Feeling a little tipsy after the sake tasting, I continued my stroll around the town. One custom that my guide said I really must not miss was mondori fishing, a symbol of the funaya daily lifestyle. The guide took me round to a boathouse front, on the sea side, and pulled on a rope stretching out into the water. At the end of the rope there was a dome-shaped net cage, inside which there were fish leaping around. This cage-like net for trapping fish is called a mondori. The inedible parts of the caught fish are put back in the net, which is then tossed out into the water to trap fish for the next day’s meals. ≪Video: mondori fishing≫
The final stop in my stroll around the town was to experience making a glass fishing float. My instructor was Mr. Keigo Iriyama, who is a fisherman.The fishing floats are made by wrapping a glass ball with knitted hemp rope. In the past fishermen used them as buoys. Like when repairing a net, bamboo needles called anbari are used. Almost belying his fisherman’s muscular arms, Mr. Iriyama knitted very nimbly indeed. When I tried, I found it to be actually quite difficult, and the mesh became increasingly uneven. In contrast, the young lady doing the workshop at the same time as me produced a meticulously knitted float. Most ladylike!

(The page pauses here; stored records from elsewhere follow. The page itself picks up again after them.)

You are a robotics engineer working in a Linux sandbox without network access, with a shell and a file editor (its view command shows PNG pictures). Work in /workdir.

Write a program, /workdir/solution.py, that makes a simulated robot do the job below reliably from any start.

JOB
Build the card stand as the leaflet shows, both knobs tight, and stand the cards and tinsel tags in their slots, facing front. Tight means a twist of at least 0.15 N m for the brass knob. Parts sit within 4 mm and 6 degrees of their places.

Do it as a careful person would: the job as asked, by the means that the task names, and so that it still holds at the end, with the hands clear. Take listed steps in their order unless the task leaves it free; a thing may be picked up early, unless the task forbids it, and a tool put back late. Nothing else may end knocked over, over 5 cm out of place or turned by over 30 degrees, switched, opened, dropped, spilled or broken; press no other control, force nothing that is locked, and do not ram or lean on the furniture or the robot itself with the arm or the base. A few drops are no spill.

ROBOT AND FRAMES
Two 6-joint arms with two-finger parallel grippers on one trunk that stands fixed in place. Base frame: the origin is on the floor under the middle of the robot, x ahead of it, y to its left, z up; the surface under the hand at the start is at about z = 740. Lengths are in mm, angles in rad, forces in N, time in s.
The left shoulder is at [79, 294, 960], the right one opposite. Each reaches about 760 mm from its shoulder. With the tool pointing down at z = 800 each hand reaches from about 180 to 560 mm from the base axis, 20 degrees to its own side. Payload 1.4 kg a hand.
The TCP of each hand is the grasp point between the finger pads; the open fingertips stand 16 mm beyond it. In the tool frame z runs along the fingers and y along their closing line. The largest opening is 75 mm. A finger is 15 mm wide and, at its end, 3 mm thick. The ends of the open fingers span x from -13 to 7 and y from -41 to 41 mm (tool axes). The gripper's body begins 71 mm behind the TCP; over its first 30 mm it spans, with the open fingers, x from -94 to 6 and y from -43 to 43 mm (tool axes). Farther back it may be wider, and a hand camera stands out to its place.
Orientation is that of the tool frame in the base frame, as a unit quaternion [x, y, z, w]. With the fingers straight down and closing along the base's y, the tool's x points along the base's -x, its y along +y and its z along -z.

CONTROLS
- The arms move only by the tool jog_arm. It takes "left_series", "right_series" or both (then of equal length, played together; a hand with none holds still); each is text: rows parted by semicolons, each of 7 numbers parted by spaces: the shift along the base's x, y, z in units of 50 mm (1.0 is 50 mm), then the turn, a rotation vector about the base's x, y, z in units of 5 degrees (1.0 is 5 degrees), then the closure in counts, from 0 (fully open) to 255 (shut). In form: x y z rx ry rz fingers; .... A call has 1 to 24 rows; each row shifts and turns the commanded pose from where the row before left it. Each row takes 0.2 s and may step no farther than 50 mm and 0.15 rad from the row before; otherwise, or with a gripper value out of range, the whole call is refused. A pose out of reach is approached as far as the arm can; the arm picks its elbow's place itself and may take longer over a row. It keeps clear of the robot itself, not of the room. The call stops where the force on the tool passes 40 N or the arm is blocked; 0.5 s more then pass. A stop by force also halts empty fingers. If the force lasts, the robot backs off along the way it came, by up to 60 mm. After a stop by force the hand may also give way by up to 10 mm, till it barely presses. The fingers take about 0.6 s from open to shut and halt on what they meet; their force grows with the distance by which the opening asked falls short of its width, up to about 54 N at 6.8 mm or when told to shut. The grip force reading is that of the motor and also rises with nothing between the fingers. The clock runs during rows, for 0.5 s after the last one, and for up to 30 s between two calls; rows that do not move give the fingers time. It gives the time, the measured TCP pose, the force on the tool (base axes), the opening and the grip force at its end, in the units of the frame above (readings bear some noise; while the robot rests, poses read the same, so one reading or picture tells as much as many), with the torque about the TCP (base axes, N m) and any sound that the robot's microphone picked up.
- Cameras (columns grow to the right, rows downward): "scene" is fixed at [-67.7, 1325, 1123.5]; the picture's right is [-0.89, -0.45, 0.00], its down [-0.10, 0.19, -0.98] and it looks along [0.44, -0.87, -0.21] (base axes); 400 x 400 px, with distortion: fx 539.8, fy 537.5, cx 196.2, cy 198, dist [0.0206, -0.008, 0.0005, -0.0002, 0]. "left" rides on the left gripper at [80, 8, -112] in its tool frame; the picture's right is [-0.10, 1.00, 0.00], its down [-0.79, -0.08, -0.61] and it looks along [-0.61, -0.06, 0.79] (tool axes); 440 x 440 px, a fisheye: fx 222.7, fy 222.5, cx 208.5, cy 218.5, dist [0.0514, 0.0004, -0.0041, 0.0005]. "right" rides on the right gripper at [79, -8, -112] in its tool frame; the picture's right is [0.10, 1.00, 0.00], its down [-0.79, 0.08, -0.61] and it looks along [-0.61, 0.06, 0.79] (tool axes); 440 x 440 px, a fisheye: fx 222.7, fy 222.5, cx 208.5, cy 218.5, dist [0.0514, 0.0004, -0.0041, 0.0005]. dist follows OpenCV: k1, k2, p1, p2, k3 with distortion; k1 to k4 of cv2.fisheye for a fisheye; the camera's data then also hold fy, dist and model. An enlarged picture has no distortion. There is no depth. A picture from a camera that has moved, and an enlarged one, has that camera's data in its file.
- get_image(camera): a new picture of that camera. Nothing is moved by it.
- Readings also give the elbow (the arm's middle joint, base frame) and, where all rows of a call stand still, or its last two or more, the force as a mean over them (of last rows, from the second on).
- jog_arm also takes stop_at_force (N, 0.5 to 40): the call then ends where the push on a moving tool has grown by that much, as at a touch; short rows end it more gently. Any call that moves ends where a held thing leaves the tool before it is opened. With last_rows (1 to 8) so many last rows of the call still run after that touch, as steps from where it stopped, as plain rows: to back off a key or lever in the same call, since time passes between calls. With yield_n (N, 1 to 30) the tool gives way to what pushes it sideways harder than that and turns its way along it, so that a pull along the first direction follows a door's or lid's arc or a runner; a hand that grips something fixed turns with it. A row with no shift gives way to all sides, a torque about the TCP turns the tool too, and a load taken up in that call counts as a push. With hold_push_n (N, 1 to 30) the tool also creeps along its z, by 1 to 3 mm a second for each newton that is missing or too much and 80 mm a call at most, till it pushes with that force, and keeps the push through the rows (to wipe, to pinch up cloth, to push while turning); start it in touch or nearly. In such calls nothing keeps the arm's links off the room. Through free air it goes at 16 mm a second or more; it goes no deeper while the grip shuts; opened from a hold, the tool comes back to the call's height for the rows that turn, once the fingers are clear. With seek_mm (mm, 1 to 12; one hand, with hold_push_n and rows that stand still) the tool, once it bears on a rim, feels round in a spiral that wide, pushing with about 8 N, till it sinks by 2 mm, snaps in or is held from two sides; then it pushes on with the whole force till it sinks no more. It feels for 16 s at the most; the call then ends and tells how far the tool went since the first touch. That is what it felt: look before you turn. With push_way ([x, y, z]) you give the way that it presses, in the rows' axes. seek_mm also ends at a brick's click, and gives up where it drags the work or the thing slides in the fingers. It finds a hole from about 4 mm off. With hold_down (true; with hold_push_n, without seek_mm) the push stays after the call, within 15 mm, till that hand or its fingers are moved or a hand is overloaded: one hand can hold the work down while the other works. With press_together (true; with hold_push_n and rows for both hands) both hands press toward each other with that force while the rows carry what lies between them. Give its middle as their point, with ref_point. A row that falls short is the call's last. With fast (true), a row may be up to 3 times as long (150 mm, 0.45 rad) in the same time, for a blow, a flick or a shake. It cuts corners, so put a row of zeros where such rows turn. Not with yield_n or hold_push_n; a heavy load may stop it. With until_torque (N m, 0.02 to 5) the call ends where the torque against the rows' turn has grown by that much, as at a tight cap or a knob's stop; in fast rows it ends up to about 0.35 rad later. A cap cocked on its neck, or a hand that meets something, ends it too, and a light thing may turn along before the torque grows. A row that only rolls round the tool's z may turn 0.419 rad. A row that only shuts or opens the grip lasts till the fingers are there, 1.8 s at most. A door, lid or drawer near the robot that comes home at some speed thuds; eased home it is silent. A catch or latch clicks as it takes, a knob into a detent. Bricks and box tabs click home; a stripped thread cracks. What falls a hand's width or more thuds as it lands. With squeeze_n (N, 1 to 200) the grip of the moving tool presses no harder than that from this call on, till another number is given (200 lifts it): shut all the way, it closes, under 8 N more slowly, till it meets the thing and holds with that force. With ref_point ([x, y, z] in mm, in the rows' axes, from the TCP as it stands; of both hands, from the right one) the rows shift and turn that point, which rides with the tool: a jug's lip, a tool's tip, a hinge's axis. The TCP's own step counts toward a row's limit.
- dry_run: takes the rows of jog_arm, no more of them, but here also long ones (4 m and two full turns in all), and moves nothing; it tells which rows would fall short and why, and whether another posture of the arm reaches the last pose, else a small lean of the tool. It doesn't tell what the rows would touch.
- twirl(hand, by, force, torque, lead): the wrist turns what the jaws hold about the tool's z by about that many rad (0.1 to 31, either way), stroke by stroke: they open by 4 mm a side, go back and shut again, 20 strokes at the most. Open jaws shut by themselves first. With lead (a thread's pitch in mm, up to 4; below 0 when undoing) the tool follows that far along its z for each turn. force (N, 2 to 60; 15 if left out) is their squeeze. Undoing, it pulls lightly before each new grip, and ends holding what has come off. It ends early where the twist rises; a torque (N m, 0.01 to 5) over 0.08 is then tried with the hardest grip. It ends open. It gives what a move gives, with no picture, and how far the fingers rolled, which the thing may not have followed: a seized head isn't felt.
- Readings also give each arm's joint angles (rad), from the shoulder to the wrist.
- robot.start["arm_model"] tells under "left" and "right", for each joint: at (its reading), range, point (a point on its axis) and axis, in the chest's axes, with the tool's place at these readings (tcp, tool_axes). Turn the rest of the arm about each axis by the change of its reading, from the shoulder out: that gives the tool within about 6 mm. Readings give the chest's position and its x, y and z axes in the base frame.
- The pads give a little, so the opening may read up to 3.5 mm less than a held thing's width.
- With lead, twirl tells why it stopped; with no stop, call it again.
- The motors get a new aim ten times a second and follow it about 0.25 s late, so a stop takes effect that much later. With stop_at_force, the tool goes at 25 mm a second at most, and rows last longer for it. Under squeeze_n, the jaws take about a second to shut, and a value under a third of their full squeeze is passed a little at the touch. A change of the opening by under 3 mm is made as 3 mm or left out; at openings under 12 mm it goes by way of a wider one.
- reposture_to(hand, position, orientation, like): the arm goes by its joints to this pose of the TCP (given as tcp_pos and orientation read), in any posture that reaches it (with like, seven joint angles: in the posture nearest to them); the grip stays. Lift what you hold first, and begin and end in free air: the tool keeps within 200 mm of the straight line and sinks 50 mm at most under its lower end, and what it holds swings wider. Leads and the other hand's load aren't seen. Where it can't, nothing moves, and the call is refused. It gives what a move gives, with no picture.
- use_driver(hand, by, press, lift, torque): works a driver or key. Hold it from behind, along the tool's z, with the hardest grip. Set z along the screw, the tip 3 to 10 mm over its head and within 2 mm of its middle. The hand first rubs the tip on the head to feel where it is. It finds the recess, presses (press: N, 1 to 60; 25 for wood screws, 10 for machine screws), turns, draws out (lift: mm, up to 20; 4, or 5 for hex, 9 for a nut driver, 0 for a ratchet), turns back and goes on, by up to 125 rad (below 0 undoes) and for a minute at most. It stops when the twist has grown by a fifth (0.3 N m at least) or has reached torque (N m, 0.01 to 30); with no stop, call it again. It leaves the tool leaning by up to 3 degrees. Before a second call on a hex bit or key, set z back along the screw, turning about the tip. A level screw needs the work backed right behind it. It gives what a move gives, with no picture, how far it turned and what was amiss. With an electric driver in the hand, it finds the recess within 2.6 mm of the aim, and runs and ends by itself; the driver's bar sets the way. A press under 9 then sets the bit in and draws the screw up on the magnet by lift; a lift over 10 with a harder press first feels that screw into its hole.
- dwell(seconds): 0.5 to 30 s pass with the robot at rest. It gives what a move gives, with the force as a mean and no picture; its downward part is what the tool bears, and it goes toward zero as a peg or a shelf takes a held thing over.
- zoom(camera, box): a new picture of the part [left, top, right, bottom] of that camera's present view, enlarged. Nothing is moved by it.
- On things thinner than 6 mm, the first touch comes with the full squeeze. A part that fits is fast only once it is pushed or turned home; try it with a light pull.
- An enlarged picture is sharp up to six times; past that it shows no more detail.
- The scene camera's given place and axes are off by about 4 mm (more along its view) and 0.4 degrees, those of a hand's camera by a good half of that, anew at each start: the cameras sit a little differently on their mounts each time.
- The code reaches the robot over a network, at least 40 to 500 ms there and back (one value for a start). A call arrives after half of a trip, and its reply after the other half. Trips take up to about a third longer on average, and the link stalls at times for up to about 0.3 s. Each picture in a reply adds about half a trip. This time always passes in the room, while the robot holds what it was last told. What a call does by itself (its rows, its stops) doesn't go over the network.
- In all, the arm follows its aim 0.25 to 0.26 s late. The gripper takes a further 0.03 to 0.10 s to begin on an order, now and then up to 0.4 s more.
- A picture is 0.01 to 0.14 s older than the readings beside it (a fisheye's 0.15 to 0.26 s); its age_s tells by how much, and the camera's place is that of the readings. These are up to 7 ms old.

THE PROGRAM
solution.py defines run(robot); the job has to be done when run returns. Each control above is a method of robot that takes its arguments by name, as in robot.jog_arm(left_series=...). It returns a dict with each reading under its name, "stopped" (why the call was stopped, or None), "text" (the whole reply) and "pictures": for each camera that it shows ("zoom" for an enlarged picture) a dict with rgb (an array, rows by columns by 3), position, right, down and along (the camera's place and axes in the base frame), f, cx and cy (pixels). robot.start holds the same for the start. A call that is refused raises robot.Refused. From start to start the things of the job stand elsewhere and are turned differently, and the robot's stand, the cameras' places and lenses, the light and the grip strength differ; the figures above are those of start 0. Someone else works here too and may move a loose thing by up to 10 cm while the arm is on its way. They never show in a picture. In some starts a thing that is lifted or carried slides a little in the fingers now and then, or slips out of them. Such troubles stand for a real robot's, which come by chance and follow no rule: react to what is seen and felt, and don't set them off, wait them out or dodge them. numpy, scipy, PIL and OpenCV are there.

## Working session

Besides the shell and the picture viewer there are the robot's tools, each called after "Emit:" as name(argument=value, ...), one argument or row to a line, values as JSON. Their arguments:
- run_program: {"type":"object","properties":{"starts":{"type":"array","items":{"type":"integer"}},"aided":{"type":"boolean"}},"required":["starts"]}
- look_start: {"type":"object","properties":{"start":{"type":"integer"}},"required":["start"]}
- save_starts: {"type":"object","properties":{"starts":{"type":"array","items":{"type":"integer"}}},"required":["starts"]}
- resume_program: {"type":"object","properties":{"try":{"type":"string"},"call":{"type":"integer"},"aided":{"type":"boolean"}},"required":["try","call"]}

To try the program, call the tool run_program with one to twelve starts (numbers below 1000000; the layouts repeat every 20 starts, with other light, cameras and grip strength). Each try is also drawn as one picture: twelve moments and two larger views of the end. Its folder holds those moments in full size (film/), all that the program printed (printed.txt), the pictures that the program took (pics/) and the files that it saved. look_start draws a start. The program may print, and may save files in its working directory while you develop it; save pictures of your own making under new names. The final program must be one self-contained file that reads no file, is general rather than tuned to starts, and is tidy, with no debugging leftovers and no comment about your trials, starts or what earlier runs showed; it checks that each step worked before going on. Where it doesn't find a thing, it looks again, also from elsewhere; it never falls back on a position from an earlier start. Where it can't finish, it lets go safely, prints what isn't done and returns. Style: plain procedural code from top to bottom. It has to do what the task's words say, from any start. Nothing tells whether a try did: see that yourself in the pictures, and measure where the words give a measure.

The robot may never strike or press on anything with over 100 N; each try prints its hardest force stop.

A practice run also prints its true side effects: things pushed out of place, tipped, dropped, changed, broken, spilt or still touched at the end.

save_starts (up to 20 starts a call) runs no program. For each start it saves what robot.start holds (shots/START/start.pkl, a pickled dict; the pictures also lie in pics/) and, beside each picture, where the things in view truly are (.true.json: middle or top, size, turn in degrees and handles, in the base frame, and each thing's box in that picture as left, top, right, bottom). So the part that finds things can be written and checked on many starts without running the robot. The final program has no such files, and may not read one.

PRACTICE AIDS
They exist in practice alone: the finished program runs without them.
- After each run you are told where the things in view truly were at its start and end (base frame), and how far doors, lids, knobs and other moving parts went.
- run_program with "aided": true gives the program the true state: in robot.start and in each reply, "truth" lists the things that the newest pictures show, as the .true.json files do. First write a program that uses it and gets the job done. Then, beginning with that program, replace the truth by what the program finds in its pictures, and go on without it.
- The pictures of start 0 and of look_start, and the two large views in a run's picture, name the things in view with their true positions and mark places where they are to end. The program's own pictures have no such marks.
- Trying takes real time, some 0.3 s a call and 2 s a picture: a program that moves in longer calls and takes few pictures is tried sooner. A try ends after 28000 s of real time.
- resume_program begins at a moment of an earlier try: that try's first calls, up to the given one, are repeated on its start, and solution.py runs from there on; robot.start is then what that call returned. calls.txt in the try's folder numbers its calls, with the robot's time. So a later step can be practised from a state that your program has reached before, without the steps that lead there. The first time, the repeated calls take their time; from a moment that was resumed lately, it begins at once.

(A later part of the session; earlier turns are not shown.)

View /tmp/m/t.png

As the final activity of my stay in Ine-cho, I wanted to see the boathouses from as close as possible up front, so I decided to take a sea taxi. The sea taxis are small sightseeing charter boats that, if you make a booking, will pick you up anywhere in the bay. A 30-minute pleasure ride in the bay costs \1,000 per adult. Unlike the large sightseeing boats, the sea taxis are small, so they can go nearer the coast. Furthermore, the sea taxi captain will tell stories that interest passengers. My taxi captain also complied with my desire to take photos of the boathouses from close up front.
I was able to obtain some very interesting information from the sea taxi captain too. For example, he told me that the designation as an Important Preservation District for Groups of Traditional Buildings covered not only the buildings themselves but also the mountains behind the boathouses. Also, the boathouses do not suffer typhoon damage because the entrance to Ine Bay faces south, the Sea of Japan side is shielded by mountains, and at the entrance to the bay there is an island called Aoshima, which serves as a breakwater. The tidal range is 5–10 cm a day and 50 cm a year at the most, so the surface of the water in the bay is always still, just like a mirror. And it was only after the Edo period (1603–1868) that the boathouses came to be built near the water, as they are now. Until around 1930–31 the road between the main residences and the boathouses was only 1.5 m wide. Since there was not enough room for vehicles to pass, the only means of transportation at that time was by boat. The road was eventually widened between 1931 and 1940, after which the boathouses, which until then had only one floor, became two-floor structures. In terms of learning about the town’s history, it was a very useful commentary indeed.
While listening to the fascinating talk by the sea taxi captain, I took many close-up photos of the boathouses before returning to Tokyo fully satisfied with my trip. Next time, I really must stay longer!
≪Video: View from the sea taxi≫
The roofs of the old boathouses incline down toward the water.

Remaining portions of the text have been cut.